Приятели метнулись к дубу, собирать одежонки. И, конечно же, не успели. С десяток пышно одетых всадников, в алых и синих плащах, окружили их, выставив тонкие пики. Бесновались собаки — Юрась таких длинноносых и тощих в жизни не видел. Белокурый, синеокий, похожий гордым профилем на одну из своих собак, всадник в кафтане, расшитом золотом, приблизился к ним, остальные расступились, давая ему дорогу:

— Кто такие?

— Из Востравы мы, батюшка-князь, вольные люди — безошибочно титуловал всадника Олелько, — я Олелько, Тужилин сын, а он мой приятель Юрасько.

— Что забыли под дубом?

— В Ршу идём. Князь Брячислав, случилось, охотился в наших краях, я у него проводником был, глянулся ловкостью. Теперь хочу к нему в дружину проситься в детские.
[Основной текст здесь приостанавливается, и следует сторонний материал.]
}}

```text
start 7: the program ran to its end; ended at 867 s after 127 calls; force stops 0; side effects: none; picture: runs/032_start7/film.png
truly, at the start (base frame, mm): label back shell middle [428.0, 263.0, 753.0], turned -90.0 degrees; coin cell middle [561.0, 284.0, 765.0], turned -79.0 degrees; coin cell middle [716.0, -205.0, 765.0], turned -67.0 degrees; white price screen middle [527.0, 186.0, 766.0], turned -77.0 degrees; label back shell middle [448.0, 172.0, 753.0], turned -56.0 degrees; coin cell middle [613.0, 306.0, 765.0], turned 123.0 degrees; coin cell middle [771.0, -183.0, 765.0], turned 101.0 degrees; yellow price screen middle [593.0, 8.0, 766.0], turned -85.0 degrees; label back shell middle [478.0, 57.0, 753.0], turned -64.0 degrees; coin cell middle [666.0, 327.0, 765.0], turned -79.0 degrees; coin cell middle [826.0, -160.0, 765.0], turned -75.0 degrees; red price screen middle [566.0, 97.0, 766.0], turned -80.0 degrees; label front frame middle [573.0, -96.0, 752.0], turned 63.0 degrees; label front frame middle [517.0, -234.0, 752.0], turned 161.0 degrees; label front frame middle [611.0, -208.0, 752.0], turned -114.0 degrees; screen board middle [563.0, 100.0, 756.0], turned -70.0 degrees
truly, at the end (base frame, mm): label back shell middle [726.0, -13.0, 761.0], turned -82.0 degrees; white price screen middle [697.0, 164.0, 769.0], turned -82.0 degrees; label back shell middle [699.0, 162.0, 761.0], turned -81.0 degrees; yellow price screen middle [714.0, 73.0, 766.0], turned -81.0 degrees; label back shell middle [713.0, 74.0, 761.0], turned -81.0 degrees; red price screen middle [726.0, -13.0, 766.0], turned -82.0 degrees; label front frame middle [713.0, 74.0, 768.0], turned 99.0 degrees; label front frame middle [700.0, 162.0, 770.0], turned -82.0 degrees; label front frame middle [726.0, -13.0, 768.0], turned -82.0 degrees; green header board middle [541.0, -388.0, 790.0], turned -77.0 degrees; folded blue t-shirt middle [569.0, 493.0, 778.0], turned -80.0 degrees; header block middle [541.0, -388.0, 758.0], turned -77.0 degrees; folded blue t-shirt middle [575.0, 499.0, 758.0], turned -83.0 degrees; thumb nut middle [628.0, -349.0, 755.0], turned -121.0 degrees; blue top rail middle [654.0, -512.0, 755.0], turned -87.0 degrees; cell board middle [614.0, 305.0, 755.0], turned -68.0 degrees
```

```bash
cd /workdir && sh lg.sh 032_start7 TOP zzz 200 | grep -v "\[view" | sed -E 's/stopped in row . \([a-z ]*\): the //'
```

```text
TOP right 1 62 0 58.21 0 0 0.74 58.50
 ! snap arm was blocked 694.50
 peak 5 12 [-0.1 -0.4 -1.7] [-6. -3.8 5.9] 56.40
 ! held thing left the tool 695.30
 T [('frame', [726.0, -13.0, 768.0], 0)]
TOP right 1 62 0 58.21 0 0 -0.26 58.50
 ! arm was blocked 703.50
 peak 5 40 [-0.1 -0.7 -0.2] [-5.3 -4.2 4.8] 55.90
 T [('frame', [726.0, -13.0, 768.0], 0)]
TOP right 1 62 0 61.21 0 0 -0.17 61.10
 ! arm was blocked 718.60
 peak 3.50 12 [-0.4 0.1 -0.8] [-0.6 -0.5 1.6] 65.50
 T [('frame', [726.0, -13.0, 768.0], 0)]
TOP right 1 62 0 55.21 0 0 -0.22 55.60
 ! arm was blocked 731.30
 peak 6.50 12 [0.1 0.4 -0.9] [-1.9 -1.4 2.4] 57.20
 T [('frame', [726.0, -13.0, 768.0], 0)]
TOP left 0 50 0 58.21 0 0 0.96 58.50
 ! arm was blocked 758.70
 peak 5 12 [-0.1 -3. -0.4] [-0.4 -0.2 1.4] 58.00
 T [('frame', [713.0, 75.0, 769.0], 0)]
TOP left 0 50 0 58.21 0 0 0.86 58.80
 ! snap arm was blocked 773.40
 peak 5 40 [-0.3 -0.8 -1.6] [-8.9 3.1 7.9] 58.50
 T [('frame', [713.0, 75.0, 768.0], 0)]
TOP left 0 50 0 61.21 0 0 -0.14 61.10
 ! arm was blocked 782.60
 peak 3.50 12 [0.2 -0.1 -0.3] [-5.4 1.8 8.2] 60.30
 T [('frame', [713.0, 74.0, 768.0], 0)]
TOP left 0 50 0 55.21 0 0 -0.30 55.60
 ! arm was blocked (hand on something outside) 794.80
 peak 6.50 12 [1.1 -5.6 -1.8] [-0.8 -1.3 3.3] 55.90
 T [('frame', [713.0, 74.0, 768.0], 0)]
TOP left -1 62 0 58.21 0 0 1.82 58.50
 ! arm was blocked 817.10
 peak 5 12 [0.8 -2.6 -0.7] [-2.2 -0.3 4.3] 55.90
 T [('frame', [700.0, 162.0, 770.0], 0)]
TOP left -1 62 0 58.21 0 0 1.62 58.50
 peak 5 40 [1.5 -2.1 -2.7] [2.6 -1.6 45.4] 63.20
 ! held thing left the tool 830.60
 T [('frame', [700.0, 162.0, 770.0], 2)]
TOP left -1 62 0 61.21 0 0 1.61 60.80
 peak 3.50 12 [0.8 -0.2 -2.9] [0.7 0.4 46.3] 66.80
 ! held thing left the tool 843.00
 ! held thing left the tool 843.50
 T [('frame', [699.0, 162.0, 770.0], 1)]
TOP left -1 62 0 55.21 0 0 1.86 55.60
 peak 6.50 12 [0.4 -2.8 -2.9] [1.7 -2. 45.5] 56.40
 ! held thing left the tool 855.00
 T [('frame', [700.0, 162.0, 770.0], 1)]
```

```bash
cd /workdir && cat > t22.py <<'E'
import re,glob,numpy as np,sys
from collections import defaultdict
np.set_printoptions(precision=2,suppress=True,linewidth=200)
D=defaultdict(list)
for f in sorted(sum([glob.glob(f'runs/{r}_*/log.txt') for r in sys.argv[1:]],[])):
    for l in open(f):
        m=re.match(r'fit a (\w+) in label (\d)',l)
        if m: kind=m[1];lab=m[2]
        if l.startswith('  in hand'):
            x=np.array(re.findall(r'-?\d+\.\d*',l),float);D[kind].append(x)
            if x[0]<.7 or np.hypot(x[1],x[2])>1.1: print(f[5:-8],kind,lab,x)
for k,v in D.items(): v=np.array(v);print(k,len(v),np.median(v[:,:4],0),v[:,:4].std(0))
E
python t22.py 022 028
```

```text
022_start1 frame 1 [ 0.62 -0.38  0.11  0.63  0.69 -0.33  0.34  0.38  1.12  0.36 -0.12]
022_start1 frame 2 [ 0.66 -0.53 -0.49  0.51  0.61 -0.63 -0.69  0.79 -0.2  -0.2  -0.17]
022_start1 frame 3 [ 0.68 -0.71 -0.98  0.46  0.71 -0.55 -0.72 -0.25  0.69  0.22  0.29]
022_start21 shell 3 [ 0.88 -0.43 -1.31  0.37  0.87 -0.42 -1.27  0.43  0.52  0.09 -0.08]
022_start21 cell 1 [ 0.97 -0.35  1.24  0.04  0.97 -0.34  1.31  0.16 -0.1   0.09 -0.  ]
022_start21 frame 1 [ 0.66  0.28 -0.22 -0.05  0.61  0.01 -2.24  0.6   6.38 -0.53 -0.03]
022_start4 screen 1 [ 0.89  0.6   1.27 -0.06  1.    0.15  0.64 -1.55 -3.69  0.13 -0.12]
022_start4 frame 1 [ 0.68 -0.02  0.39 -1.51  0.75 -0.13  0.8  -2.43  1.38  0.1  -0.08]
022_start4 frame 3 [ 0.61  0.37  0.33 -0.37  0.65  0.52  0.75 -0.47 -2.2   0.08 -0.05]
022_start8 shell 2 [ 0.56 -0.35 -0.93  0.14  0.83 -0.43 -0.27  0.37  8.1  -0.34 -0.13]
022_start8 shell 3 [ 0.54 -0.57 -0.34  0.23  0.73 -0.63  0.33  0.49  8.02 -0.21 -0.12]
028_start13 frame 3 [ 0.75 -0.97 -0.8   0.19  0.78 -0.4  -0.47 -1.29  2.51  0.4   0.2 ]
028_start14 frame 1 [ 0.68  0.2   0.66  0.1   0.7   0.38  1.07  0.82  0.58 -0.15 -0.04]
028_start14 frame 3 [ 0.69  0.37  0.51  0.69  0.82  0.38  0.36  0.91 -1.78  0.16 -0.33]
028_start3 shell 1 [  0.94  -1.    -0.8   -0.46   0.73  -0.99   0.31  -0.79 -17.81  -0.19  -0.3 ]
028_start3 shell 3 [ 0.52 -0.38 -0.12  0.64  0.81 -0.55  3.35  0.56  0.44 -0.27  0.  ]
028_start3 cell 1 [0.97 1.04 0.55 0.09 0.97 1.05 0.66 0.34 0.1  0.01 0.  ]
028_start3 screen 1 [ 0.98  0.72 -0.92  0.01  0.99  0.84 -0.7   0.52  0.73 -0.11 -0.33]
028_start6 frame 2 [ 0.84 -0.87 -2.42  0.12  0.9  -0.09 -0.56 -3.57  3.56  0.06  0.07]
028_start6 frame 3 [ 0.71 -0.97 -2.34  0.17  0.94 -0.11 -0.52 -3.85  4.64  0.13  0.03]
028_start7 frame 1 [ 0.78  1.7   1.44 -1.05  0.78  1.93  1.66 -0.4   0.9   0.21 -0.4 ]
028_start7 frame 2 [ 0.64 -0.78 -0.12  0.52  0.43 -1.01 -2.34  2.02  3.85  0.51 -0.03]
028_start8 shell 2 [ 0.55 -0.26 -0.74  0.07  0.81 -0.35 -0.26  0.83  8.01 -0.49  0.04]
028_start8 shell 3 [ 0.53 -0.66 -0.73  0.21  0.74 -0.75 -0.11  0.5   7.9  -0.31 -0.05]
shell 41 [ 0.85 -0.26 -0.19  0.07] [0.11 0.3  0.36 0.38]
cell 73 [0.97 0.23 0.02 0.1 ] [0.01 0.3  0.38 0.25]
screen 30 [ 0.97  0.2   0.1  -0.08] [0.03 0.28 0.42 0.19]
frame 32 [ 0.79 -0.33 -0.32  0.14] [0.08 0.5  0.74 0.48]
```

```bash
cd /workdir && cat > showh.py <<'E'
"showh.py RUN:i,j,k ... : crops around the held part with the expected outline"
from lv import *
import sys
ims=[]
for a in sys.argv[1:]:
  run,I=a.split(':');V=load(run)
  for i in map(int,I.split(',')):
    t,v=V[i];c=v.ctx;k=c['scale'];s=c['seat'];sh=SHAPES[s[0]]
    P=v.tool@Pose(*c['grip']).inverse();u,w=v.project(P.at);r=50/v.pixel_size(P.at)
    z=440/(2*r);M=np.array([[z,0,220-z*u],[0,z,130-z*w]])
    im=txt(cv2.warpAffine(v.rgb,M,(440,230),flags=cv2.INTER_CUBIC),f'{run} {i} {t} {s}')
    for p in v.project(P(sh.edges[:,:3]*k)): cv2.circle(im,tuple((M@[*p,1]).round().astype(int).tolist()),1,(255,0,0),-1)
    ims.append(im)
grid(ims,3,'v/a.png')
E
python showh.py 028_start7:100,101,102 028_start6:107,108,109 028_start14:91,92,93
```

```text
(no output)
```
— Ты, глуздырь, в дружину собрался? Гляньте, братие, каких воинов Брячислав Изяславич себе находит! — князь ткнул пальцем в мальчишку, всадники дружно захохотали. Вдруг смех умолк. Один из всадников спрыгнул с коня и поднял из примятой травы злополучную птицу. Князь принял сокола в ладони, прижался щекой к ещё тёплым перьям, поцеловал в окровавленный клюв:

— Чья стрела?

— Моя, князь-батюшка. То есть не совсем моя… Я её из Святовитова идола вытащил на опушке… Прости, князь, выплачу тебе виру, бобровыми шкурками, отслужу… — голос Олелько дрогнул.

— Доброе дело. Вира за сокола — три гривны. Вира за славянина — пять. Как тебя звать? — синяя молния княжьего взгляда полоснула по Юрасю.

— Юрась, сын…

— Скажешь его отцу, пусть к княжичу Мирославу Рогволодовичу за вирою едет, в Полоцк. Две гривны ему причитается, полной мерой, — спокойно, даже ласково произнёс всадник и обернулся к своим, — Повесить!!!

Юрась словно смотрел страшный сон. Перепуганный насмерть Олелько рванулся бежать, всадники окружили его подталкивая концами копий. Один гридень спрыгнул с коня, снял с седла моток верёвки, и ловко карабкаясь по ветвям, перекинул её через дубовый сук. Двое других спешились и потащили визжащего, потерявшего человеческий облик Олелько к петле.

Дружок упирался ногами, кусался, рыдал, запрокидывая вихрастую голову. Княжич смотрел молча. Ловкие руки накинули петлю на шею, Олелько в последний раз тонко, по-заячьи вскрикнул, потом захрипел и замолк. Запоздало, нелепо Юрась попробовал броситься на помощь другу, но ничего не успел. Какой-то всадник древком копья больно ткнул его в грудь, перешиб дыхание. Стало темно.